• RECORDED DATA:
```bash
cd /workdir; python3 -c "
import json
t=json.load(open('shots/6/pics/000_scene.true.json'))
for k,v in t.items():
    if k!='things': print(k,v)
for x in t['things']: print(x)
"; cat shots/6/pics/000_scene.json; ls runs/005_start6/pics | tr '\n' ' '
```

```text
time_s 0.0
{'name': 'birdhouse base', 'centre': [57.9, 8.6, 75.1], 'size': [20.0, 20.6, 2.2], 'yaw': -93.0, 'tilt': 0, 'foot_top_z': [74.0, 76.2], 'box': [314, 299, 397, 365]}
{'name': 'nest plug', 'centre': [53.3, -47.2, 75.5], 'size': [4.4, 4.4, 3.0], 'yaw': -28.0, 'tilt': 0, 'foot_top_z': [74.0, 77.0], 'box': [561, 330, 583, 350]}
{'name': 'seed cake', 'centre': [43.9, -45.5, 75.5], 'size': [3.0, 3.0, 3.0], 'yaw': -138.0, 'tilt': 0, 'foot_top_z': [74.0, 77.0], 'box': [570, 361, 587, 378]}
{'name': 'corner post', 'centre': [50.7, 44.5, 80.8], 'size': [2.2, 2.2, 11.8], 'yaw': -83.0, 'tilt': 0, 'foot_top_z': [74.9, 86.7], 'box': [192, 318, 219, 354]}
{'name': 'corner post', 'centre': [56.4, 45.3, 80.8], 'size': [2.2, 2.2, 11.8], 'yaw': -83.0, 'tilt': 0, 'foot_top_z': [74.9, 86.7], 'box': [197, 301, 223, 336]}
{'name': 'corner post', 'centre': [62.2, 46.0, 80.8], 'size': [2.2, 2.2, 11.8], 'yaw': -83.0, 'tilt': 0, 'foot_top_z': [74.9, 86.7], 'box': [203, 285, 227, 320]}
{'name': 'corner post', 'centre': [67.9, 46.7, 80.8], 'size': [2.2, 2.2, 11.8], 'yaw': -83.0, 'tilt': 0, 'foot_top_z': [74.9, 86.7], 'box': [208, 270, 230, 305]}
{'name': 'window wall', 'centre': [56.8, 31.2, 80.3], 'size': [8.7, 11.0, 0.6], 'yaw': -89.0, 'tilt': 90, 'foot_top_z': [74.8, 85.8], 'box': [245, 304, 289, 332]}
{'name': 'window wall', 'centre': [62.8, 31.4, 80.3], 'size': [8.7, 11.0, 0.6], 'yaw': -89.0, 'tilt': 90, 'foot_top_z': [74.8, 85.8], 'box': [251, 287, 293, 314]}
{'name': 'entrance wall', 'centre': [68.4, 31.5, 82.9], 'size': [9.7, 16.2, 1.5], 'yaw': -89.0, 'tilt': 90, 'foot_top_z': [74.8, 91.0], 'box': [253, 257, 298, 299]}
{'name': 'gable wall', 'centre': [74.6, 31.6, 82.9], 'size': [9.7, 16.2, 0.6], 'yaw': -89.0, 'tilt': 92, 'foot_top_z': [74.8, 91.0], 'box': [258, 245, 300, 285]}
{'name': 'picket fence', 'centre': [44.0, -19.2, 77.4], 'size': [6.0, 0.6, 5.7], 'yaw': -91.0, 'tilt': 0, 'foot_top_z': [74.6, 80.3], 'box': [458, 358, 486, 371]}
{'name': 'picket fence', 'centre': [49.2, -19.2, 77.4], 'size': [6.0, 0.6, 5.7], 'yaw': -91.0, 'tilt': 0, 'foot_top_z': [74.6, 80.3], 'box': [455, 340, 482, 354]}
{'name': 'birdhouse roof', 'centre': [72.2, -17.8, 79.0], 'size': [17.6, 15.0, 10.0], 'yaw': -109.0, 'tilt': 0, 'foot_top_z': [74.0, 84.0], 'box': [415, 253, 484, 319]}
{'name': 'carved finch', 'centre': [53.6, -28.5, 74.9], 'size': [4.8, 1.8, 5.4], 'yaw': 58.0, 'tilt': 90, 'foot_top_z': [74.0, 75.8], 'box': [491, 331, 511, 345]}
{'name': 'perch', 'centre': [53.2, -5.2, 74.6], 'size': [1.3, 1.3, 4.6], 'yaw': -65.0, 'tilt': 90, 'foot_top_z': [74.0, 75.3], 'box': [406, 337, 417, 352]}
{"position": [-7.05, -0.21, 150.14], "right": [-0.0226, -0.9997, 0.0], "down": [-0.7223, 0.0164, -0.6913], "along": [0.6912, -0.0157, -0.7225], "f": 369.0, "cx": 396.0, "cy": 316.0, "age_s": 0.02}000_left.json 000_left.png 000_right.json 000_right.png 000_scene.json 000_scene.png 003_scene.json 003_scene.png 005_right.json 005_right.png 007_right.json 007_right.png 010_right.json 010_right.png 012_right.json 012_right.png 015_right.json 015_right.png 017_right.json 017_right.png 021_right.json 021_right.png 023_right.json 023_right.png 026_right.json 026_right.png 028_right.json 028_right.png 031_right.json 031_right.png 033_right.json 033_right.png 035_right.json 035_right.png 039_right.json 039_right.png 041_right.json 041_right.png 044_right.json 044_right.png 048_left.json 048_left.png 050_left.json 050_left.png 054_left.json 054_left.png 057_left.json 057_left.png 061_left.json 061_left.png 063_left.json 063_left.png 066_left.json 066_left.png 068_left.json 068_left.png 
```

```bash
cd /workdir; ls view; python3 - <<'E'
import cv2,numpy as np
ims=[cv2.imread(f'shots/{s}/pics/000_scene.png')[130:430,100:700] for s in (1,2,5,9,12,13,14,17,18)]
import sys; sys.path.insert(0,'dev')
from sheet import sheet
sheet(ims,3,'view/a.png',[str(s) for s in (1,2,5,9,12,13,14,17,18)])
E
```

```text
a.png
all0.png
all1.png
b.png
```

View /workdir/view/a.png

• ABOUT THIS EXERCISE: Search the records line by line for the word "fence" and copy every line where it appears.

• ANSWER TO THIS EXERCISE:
{'name': 'picket fence', 'centre': [44.0, -19.2, 77.4], 'size': [6.0, 0.6, 5.7], 'yaw': -91.0, 'tilt': 0, 'foot_top_z': [74.6, 80.3], 'box': [458, 358, 486, 371]}
{'name': 'picket fence', 'centre': [49.2, -19.2, 77.4], 'size': [6.0, 0.6, 5.7], 'yaw': -91.0, 'tilt': 0, 'foot_top_z': [74.6, 80.3], 'box': [455, 340, 482, 354]}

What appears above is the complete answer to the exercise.